19. Place in the Contributory Pensions Scheme of the over70 pension free from conditions as to means.-The right to receive a widow's pension, and also the pension which will become payable under the Contributory Pensions Act after 2nd January, 1928, to persons of 65 and upwards ceases at age 70. By guaranteeing a pension from 70 onwards, free from conditions as to means, the scheme secures pensioners in the right to a life pension, failing any disqualifying occurrence such as the remarriage of a widow. Thus the pensioner attaining the age of 70 is freed from dependence for pension thereafter on a new group of qualifying conditions, with which he might be unable to comply. The over-70 pension free from means test accordingly completes the provision of the scheme, and relieves the pensioner from the prospect of a sudden stoppage of pension at the age of 70 without security of further right.

20. Persons over 70 or attaining that age before 2nd January, 1928. From 2nd July, 1926, the Act granted to all insured persons then over 70, and to their wives, the right to old age pension free from the means test. The concession is extended also to persons who attain age 70 before 2nd January, 1928. The main qualifying condition is simple, requiring insurance under the National Insurance Act only from 29th April, 1925, when the Contributory Pensions Bill was introduced into the House of Commons, to 2nd July, 1926, or, if later, the date when the insured person attains the age of 70. Easy conditions as to residence and last employment complete the requirements of qualification. Where a woman claims in right of her husband's insurance he only need satisfy the conditions.

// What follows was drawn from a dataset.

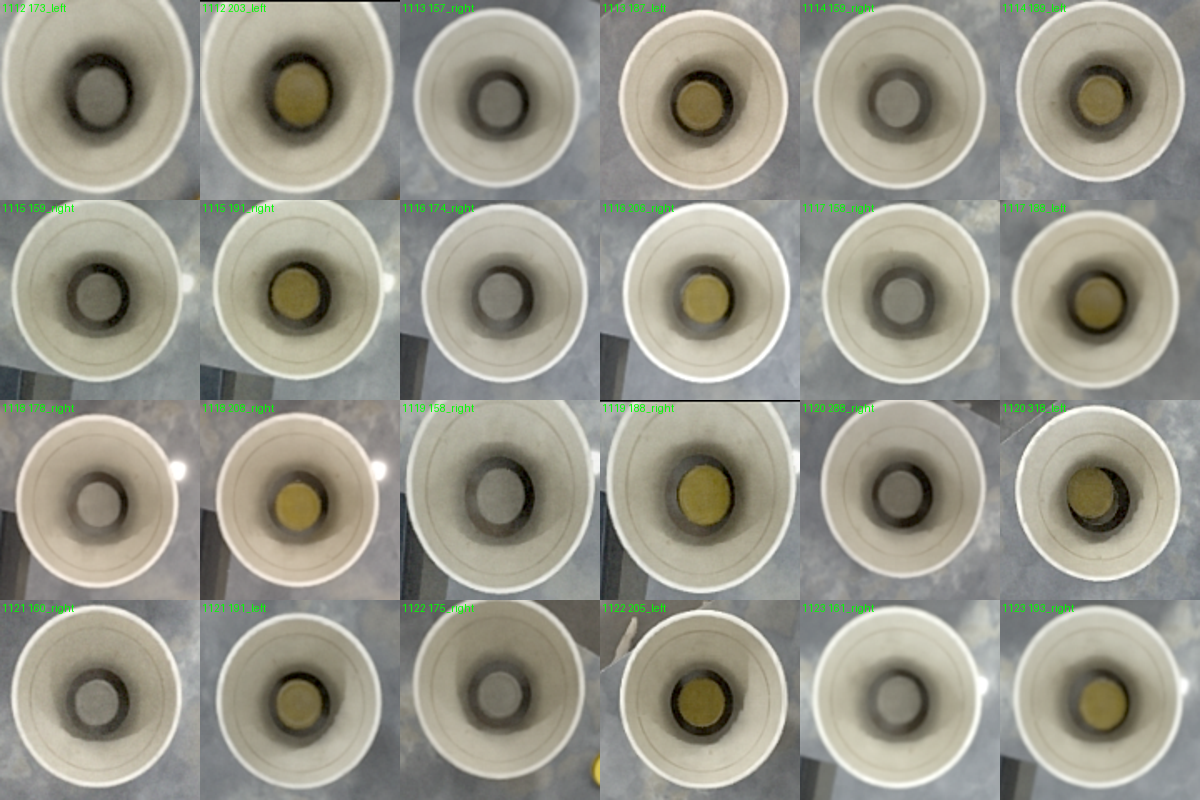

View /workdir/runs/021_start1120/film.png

21. Administration of Old Age Pensions free from means test. -Prior to 2nd July, 1926, the administration of pensions under the Old Age Pensions Acts rested entirely with the Commissioners of Customs and Excise, and such pensions were paid from moneys voted annually by Parliament to that Department under those Acts. Under the provisions of the Contributory Pensions Act the duty of deciding claims for old age pension by virtue of the Act, and of controlling payment of such pensions, was laid upon us. All pensions for persons over 70, however, whether awarded by us or by the Commissioners of Customs and Excise, continue to be payable from the moneys voted by Parliament to the Commissioners of Customs and Excise.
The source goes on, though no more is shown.